Archive for September, 2010

Sep 26 2010

Meandering into mobile map delivery

Published by under GIS in general,google earth

Opensim has slipped to a back burner for these past few weeks, as I button up a new edition of county terrain–this one fused topography and bathymetry.
Another focus has been to compile the map data layers necessary to publish a local edition of the large-scale topographic map, using the ESRI Community Maps Program template. This (Opensim-distracting) work forms a synergy, as the terrain drives revised hillshade and topo-bathy contour lines, as well as forming the basis for refined surface flow and stream mapping, all of which show up in the large-scale topo map. Also, I’ve compiled a great deal of web research into a single feature layer: classified building footprints, many of which have use categories [commercial, medical, educational, religious, etc.] and specific organization names included, for every structure on the associated parcel.

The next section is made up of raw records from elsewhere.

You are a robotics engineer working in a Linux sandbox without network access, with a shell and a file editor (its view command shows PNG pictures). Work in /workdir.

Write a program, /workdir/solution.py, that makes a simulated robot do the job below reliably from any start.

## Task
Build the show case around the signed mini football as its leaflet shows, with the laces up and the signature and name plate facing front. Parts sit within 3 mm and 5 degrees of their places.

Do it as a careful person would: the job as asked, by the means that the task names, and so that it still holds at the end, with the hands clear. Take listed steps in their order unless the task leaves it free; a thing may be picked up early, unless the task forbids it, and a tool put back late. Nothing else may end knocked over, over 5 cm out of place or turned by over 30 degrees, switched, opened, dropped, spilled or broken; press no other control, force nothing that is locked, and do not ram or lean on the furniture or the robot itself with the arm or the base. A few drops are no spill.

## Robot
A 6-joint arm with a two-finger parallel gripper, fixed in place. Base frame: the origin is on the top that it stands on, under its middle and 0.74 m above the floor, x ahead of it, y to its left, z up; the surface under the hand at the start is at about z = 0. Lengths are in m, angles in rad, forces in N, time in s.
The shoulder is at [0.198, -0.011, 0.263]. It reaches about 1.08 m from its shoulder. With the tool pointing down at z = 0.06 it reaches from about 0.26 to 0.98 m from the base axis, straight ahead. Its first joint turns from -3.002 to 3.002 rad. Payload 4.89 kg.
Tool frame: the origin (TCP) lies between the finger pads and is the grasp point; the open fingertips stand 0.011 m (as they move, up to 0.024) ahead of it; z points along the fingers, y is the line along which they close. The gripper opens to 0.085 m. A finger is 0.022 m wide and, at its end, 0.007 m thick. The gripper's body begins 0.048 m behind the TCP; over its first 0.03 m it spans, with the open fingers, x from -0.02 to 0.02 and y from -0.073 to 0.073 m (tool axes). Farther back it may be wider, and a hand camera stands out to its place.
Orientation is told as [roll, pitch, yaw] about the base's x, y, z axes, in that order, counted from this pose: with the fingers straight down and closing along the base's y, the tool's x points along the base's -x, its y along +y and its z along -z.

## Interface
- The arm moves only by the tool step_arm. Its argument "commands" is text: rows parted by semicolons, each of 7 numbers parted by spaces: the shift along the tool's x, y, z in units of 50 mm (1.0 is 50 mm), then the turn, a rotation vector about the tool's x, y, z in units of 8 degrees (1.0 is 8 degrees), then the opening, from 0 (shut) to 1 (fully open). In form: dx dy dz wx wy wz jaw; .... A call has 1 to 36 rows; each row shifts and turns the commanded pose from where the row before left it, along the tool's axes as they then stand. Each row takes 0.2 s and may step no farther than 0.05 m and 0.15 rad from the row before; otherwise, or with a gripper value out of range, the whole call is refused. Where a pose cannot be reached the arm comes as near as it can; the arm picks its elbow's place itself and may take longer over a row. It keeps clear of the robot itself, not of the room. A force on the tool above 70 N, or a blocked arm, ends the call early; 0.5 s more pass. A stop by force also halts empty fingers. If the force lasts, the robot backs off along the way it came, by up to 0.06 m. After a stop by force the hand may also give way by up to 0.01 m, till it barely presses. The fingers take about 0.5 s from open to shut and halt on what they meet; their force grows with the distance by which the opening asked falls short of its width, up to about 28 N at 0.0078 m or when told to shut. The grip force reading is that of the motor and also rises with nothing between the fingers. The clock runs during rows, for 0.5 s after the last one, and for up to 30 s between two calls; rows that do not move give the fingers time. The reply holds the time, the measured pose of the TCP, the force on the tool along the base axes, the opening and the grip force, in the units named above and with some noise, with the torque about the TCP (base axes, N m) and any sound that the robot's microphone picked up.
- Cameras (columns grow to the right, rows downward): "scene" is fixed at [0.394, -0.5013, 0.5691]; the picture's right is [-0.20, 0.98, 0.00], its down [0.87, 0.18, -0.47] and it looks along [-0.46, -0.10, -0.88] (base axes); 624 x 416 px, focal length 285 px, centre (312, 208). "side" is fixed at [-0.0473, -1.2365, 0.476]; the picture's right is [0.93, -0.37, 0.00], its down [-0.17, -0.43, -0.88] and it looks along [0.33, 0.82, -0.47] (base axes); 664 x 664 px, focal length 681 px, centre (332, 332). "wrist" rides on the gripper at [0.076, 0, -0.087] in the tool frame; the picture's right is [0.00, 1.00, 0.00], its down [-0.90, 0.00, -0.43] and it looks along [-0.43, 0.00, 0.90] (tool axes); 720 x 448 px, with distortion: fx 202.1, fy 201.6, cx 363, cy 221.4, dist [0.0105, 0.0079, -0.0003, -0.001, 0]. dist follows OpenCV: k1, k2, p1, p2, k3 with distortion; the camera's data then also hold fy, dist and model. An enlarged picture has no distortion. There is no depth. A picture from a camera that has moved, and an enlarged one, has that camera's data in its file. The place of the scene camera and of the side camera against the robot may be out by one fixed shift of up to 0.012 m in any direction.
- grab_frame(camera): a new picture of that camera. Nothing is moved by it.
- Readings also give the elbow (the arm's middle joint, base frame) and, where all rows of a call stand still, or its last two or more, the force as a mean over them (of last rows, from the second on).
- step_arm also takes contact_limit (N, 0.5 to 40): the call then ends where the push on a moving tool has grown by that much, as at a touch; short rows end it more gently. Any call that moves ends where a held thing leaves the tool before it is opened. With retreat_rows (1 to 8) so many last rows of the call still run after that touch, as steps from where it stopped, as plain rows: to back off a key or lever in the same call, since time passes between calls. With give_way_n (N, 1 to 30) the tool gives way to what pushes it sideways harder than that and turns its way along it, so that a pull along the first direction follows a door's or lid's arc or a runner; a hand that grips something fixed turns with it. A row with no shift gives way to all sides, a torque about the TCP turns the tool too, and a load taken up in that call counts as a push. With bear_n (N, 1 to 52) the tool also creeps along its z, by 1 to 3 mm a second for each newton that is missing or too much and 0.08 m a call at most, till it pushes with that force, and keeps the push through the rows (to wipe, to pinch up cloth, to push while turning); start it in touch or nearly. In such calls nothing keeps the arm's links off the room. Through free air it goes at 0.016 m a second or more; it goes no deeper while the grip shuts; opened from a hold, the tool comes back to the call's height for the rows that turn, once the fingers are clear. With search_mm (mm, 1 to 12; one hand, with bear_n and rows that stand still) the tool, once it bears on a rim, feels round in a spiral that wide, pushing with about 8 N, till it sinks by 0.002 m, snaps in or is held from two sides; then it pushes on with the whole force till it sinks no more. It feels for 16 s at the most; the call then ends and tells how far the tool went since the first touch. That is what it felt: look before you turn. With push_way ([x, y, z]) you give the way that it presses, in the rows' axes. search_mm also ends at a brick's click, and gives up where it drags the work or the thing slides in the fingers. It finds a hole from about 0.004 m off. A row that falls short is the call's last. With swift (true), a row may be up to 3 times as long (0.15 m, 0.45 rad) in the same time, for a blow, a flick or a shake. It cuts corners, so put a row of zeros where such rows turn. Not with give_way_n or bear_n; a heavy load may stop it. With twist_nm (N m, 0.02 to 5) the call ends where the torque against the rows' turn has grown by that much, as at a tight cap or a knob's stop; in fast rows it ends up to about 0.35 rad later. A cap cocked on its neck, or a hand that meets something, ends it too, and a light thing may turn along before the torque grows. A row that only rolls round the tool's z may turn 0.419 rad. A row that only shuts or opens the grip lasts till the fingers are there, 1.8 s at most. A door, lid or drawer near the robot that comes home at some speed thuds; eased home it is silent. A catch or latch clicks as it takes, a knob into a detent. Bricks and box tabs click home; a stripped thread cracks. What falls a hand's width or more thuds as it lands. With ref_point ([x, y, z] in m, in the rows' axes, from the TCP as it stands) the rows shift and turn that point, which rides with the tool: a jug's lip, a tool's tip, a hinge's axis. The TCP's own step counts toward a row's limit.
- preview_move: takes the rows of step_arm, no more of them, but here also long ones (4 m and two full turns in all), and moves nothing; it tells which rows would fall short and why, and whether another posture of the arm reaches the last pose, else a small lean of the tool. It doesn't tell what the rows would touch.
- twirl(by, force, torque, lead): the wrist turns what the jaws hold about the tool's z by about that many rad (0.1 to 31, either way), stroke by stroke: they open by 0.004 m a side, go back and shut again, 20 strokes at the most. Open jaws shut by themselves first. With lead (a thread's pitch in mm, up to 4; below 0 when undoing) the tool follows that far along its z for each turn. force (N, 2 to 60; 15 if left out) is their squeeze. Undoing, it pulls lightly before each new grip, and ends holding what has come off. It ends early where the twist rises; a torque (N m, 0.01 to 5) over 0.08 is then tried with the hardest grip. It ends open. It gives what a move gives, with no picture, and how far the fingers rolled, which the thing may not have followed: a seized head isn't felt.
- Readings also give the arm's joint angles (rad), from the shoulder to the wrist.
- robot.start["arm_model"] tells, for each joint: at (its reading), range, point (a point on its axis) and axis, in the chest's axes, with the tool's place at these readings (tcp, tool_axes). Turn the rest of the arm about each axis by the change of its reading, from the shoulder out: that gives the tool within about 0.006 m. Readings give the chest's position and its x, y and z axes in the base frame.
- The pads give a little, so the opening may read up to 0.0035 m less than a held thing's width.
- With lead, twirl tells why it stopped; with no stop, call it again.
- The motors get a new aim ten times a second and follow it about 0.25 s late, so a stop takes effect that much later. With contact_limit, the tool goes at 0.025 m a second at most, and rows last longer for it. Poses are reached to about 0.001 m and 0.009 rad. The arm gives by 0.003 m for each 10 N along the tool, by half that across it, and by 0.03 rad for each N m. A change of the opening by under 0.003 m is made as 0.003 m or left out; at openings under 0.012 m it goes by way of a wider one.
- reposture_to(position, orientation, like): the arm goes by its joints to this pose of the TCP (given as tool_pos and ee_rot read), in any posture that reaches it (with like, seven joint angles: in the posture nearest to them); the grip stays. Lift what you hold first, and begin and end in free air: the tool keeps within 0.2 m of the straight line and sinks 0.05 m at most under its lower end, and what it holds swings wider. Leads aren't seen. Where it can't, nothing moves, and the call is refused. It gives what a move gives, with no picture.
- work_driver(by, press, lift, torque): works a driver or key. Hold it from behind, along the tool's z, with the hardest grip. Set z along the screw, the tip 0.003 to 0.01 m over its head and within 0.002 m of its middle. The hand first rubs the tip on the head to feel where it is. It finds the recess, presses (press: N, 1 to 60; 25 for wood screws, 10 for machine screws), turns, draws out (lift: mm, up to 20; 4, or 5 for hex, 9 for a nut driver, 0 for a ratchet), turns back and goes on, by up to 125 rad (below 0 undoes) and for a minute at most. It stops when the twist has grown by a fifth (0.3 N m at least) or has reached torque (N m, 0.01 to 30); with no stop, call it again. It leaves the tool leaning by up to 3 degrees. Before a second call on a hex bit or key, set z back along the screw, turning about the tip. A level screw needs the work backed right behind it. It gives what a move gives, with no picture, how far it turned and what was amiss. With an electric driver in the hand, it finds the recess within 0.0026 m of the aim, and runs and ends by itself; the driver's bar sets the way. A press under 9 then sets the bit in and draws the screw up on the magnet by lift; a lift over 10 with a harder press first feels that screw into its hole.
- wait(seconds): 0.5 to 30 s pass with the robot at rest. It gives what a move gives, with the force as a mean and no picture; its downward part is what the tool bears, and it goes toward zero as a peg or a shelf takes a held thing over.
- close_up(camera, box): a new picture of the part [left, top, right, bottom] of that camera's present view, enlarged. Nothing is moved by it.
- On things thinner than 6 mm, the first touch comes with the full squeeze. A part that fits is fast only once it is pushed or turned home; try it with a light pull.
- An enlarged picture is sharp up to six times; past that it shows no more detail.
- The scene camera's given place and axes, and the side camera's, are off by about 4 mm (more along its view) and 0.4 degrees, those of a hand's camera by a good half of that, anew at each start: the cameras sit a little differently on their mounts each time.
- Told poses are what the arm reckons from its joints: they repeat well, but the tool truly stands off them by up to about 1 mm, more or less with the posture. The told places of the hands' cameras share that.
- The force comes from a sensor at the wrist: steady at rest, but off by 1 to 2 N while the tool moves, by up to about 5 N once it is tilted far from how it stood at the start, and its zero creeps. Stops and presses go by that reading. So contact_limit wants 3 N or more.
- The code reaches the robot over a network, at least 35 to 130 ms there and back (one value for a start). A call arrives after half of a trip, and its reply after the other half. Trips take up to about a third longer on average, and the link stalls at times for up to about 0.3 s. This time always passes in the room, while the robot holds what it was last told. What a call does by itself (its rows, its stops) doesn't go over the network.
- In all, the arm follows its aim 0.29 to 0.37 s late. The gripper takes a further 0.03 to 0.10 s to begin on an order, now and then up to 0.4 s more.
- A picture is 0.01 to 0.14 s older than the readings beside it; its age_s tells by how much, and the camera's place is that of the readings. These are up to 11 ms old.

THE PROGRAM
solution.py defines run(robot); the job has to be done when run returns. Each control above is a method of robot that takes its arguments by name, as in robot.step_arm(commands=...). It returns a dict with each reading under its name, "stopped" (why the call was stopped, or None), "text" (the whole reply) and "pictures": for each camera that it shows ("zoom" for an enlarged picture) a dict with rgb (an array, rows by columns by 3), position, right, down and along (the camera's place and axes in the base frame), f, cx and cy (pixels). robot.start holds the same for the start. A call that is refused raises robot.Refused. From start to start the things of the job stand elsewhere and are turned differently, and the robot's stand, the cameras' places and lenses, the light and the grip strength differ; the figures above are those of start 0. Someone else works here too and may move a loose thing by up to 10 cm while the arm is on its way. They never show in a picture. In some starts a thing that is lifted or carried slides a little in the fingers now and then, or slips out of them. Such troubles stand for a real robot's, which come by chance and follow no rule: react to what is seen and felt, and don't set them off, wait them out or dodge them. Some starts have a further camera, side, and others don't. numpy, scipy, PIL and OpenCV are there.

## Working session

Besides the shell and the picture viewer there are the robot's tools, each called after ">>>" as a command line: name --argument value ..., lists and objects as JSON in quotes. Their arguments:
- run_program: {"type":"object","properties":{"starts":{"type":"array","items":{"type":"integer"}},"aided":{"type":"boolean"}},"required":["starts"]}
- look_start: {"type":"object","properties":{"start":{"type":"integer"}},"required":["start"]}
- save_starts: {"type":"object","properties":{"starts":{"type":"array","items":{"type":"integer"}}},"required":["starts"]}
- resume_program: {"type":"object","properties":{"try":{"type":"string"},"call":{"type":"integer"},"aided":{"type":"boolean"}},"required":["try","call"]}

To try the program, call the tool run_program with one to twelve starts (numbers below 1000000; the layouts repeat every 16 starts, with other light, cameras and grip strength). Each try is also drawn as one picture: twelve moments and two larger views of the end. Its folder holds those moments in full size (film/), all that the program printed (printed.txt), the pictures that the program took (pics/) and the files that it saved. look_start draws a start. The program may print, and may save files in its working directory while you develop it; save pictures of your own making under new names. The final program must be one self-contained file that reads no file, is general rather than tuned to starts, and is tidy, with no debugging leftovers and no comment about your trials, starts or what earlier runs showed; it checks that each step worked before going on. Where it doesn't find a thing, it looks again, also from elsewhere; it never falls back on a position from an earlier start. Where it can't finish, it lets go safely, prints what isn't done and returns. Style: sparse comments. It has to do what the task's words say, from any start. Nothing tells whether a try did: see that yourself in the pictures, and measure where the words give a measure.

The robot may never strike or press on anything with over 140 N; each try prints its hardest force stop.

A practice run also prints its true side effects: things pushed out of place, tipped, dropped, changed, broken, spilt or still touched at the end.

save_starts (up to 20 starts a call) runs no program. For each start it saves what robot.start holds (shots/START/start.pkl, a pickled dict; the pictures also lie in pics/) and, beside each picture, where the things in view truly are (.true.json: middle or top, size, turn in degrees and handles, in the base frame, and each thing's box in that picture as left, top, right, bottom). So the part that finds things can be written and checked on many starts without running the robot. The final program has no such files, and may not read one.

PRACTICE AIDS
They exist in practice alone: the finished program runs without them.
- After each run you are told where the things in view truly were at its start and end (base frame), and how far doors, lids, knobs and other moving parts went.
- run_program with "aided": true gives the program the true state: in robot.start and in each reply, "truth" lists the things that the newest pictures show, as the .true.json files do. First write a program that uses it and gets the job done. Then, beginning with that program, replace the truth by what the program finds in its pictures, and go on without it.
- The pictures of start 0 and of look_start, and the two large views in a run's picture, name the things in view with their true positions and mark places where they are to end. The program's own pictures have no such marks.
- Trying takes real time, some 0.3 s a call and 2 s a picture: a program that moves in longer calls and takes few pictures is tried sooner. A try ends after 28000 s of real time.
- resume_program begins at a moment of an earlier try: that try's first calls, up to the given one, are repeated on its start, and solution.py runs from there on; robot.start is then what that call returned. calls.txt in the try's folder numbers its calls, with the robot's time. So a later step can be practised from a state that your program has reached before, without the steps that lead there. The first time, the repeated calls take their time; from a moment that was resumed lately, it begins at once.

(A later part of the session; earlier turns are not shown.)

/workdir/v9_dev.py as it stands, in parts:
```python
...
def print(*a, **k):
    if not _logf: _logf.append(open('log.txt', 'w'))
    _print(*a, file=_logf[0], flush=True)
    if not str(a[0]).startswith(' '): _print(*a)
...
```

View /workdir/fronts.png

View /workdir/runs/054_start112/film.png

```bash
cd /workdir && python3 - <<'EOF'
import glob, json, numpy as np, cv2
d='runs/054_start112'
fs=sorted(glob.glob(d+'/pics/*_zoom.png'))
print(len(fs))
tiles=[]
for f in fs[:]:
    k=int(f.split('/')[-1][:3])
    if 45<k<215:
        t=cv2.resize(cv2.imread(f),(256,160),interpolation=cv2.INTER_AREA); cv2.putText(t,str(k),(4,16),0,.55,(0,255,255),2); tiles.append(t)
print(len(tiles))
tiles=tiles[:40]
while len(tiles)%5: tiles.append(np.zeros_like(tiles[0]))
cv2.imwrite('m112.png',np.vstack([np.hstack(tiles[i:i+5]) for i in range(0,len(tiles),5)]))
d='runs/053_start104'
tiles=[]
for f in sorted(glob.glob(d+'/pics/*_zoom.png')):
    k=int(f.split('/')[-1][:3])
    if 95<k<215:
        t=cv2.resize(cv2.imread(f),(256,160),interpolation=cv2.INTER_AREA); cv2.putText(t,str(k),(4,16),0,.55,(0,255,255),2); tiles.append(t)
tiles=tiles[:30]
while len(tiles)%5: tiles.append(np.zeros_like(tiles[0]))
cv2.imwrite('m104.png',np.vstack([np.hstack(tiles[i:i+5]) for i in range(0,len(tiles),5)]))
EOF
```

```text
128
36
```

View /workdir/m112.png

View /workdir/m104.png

Why generate this large-scale topographic base map? It’s purpose is to provide local control over local detail, in a cloud-based service suitable for desktop, tablet, and mobile phone users who may consume applications that mash or overlay the base map with relatively sparse point or line features. While we’ll be able to serve up the base map through our own MarinMap servers, one of the key benefits of the conforming large-scale topographic map style (as made possible by the template) is that the caches of the four largest-scale views will be rendered and contributed for inclusion in the ArcGIS Online map services, as viewed at arcgis.com and consumable by many interactive map sites. The cached map tiles are essentially raster prints of the map template (which has styles customized at four local zoom levels) that can be served extremely fast.

Those fast maps can also be efficient, for mobile phones and tablets consuming base maps with no special rendering. Along that path, I’ve rebuilt my mobile phone this past week, taking the T-Mobile G1 and rooting it, then installing various new images until I found one that was up-to-date, stable, and attractive to use. As of this weekend, I’m now running Chromatic 4.5 with SetCPU 3.0.2 overclocking. Chromatic 4.5 is a packaging of CyanogenMod 6.0.0 with the ADW launcher and many other tunes. CyanogenMod 6.0.0 is an Android Open Source Project-based build of Android version 2.2 “Froyo”. So now, when I view maps and browser content, I can pinch to zoom out, spread to zoom in, and still push around the map to pan it on the screen. As part of sharing content with mobile phones, I’ve learned how to generate QR tags to provide access to map URL or geolocation tags.

For fun today, we visited the Silicon Valley area to show a guest some of the sights. I hadn’t visited the Googleplex in a couple of years, and many of the adjacent buildings that I recall as having different companies in them are now part of the Google campus. We found one interesting sight, too–and it appears that today may have been Google Inc.’s 12th birthday. We didn’t see any partying in the mostly-empty parking lots, which wasn’t surprising for a Sunday!